Monarch populations are declining for several reasons. This includes the loss of habitat in both their wintering grounds in Mexico, and their breeding or summer grounds across North America. Critically important has been the loss of milkweed plants which are the only plants the caterpillars can eat, and a vital part of the Monarch lifecycle. Milkweed is in decline partly due to the increased use of the chemical neonicotinoid in GMO crops which eliminates all “weeds” from agricultural fields. Traditionally milkweed was plentiful but the widespread use of these harmful and efficient chemicals is rapidly making milkweed disappear.
We think Hamilton can help! By planting monarch and pollinator-friendly plants in our public parks and around our homes, we can create important habitat refuges for this majestic species. At the same time we’ll be creating attractive and low-maintenance gardens!
Thanks to funding support from the Hamilton Community Foundation’s Edith H. Turner Fund, the Hamilton Naturalists’ Club (HNC) and Environment Hamilton (EH) are partnering to create Monarch & pollinator habitat across Hamilton. We know that many people want to help Monarchs and have made packets of native seeds which can be used to create new Monarch habitats. With all of us working together we can make Hamilton a refuge for Monarch butterflies!
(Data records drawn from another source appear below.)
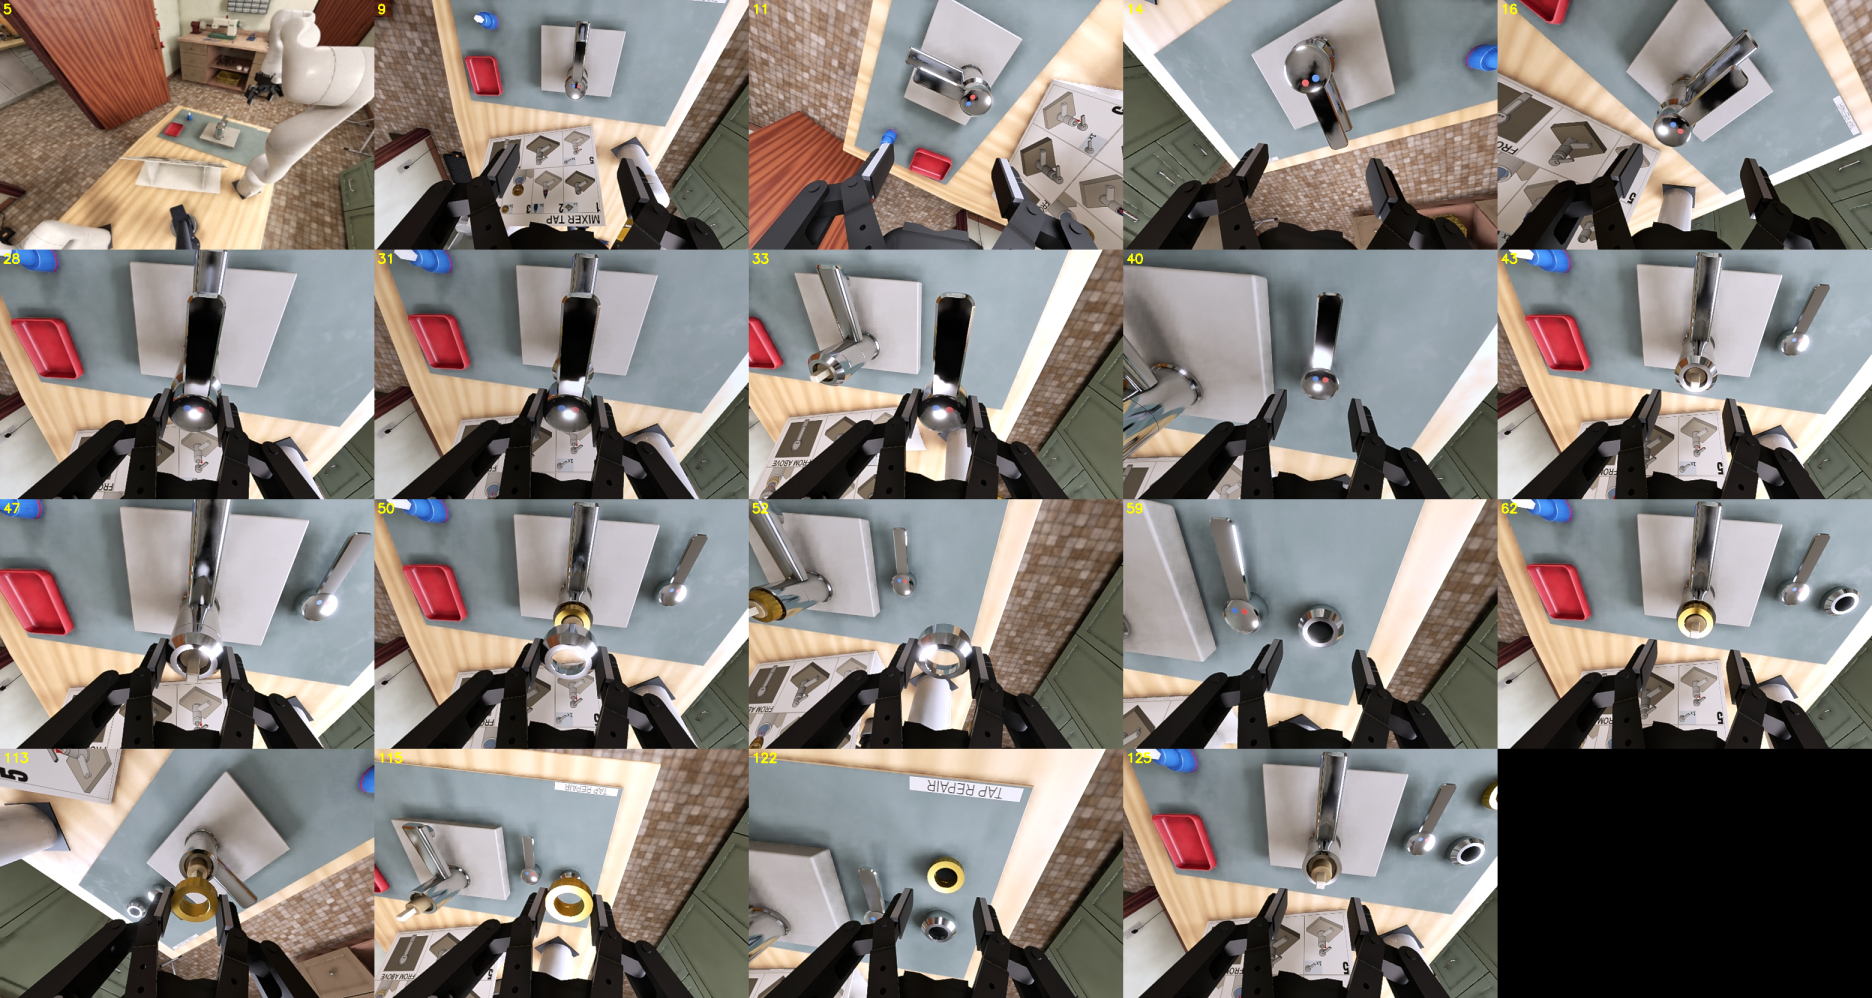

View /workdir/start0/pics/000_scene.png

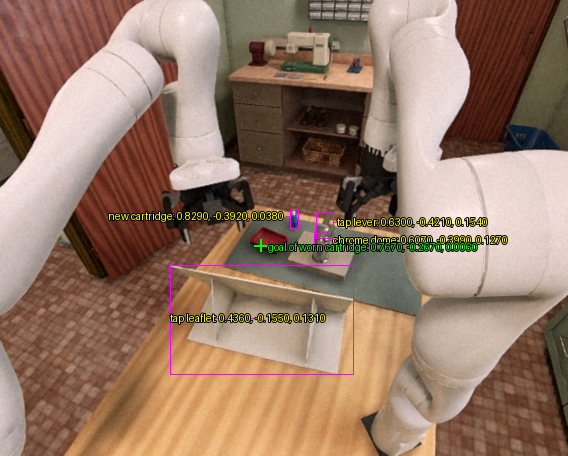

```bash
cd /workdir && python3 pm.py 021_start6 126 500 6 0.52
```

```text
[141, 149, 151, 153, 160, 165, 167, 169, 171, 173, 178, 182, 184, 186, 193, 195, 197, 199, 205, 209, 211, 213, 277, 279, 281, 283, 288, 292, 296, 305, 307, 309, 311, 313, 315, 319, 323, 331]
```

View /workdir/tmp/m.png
Over the next few months we’ll be working with schools, community groups, neighbourhood associations and the City to hold workshops about how to create Monarch-friendly gardens. We’ll be using native plants which are suited to the area and which need little maintenance once established. Many of these plants can fit within existing gardens and will attract many butterflies which will add even more colour to gardens!